From spectator to competitor - Omoregie can’t wait for London 2017 bow

Turn back the clock five years and David Omoregie was in the crowd at London 2012. Although he wasn’t competing you could say it was a life-changing moment.

“Back in 2012 I was there as a spectator, I was injured and I didn’t really know where my career was going and whether I’d continue athletics. Seeing Jess, Greg and Mo do what they did was really inspiring and back then I never thought I’d be where I am now.”

A Welsh sprint hurdler, there are naturally comparisons with the great Colin Jackson, something that Omoregie doesn’t shy away from.

“Colin Jackson was obviously an amazing athlete and also from Cardiff.
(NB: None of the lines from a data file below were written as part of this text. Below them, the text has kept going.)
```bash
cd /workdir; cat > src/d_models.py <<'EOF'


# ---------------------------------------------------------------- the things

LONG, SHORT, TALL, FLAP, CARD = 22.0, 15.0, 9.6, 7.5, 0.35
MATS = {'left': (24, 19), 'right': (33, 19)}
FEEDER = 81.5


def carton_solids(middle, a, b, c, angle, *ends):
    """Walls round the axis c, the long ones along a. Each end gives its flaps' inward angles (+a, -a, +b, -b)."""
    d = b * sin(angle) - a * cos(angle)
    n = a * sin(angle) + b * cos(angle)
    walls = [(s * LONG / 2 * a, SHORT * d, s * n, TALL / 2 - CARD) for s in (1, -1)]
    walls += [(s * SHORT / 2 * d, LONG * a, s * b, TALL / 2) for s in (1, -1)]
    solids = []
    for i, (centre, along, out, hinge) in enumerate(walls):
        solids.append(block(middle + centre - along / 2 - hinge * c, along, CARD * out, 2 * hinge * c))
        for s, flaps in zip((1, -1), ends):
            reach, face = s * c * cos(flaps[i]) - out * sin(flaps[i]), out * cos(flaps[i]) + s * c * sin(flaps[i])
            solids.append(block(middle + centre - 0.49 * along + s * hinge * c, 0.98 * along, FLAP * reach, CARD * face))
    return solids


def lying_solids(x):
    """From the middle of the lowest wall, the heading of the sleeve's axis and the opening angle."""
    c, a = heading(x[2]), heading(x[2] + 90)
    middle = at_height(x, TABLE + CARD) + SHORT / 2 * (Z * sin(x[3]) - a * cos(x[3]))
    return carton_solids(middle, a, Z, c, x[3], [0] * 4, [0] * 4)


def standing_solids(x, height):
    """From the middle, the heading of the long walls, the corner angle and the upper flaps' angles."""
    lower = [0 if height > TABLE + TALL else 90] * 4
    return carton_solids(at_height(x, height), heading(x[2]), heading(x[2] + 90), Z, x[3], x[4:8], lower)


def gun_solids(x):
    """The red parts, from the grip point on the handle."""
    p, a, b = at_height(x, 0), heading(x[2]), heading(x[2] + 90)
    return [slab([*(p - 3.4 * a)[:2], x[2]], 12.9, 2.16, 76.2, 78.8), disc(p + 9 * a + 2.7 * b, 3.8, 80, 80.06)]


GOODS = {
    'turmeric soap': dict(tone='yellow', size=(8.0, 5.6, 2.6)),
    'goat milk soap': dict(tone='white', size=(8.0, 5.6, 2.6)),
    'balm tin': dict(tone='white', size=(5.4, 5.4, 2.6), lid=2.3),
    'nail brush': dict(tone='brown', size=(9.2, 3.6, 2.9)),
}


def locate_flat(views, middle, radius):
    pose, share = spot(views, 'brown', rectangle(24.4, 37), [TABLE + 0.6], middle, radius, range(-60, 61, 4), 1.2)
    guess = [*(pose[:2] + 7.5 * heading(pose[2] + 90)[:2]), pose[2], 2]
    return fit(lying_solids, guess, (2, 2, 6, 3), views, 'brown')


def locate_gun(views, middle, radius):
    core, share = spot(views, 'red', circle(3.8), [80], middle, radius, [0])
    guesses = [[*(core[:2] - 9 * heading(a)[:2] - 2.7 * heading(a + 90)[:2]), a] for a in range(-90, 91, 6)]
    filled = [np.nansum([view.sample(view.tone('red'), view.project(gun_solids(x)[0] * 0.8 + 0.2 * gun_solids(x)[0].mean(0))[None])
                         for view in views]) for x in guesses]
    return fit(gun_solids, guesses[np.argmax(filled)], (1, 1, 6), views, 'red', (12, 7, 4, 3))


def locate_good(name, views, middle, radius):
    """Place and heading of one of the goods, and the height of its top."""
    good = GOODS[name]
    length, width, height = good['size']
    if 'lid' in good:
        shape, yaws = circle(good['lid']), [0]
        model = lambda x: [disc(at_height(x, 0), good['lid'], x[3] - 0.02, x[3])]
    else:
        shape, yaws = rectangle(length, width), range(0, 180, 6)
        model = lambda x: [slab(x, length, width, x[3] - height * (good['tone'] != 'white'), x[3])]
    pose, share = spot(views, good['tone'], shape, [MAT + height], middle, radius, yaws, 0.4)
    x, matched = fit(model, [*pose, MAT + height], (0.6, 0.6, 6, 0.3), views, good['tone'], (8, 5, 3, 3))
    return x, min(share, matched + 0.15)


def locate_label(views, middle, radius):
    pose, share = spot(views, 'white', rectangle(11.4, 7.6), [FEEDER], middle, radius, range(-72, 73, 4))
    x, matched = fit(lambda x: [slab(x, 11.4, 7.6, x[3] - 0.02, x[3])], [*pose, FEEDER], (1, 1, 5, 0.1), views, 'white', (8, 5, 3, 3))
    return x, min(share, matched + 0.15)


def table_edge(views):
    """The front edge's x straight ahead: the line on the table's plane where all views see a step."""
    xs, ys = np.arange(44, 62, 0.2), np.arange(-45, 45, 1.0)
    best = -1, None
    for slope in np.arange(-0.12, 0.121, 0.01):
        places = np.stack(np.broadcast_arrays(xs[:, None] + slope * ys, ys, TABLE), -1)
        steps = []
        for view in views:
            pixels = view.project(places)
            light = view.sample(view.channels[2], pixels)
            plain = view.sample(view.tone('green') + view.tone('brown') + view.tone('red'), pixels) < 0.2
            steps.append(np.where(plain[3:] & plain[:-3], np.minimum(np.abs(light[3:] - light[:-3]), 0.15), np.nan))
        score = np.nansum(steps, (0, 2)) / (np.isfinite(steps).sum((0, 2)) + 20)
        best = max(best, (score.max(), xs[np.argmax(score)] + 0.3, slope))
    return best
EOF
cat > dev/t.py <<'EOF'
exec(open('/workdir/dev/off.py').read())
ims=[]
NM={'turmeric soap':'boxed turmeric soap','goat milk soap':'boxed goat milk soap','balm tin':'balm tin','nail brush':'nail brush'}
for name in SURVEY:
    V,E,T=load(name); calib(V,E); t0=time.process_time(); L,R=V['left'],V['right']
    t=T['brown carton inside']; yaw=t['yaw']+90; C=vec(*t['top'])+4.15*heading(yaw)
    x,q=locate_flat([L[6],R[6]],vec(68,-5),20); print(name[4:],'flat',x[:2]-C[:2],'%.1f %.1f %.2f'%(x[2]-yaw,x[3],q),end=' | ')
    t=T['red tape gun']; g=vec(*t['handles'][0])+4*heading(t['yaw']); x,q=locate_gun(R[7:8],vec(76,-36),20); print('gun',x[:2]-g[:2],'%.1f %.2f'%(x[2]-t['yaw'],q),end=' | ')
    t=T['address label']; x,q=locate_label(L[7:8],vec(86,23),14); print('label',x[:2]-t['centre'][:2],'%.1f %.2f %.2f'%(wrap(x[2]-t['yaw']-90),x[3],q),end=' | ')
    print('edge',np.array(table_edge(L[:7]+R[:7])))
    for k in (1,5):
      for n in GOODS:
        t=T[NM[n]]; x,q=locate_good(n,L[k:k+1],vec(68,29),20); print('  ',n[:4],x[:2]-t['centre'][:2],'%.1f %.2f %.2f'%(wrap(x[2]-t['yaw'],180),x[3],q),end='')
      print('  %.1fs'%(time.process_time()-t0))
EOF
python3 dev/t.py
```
He had the same kind of start as myself and he’s definitely someone I look up to. You’ve just got to look at the kind of things he was able to do in his career; World records, European records, a huge number of titles.

“As an athletics community you look at some of the things he’s achieved and think, ‘wow, that’s crazy’, especially for someone of his height and weight. He’s definitely someone I aspire to.”

Having enjoyed success since 2012, winning bronze at the 2014 World Junior Championships and gold at the 2015 European U23 Championships, Omoregie has now reached the big stage. Selected for the 110mH for his first senior global championships, the Loughborough University student is relishing the challenge.

“I’m really, really happy to have been selected for the World Champs. London is probably my favourite place to race and so to have a championship there - my first senior world championships – in front of a home crowd, I just can’t wait.

“Since missing out on making the team for Rio I’ve had a lot of drive and so to make the team this time around is a relief and I know that all my hard work has paid off.”

Balancing his Economics degree with the training required to be one of the best athletes in the world is no mean feat, but Omoregie is rarely fazed.

“Whenever you’re not studying, you’re training, and whenever you’re not training, you’re studying. It’s all about time management, and using the time you do have very wisely, especially when it comes to recovery and having some time to yourself.”

Still only 21, Omoregie is still on an upward curve, getting better with every passing year. And there is no doubt his move to Loughborough, to train under the guise of world class coach Benke Blomkvist, is paying dividends.

“From an athletics perspective, this is the centre of excellence for athletics, so it’s really the best place to be. Especially when you consider the group I’m in, there’s no other place I’d rather be as a hurdler.”

London 2017 will undoubtedly be another great learning opportunity, but Omoregie has clear focus and drive, as well as lofty ambitions.

“As an athlete everyone dreams of winning an Olympic medal, and that’s a long term goal for me. Maybe 2020, maybe further down the line.”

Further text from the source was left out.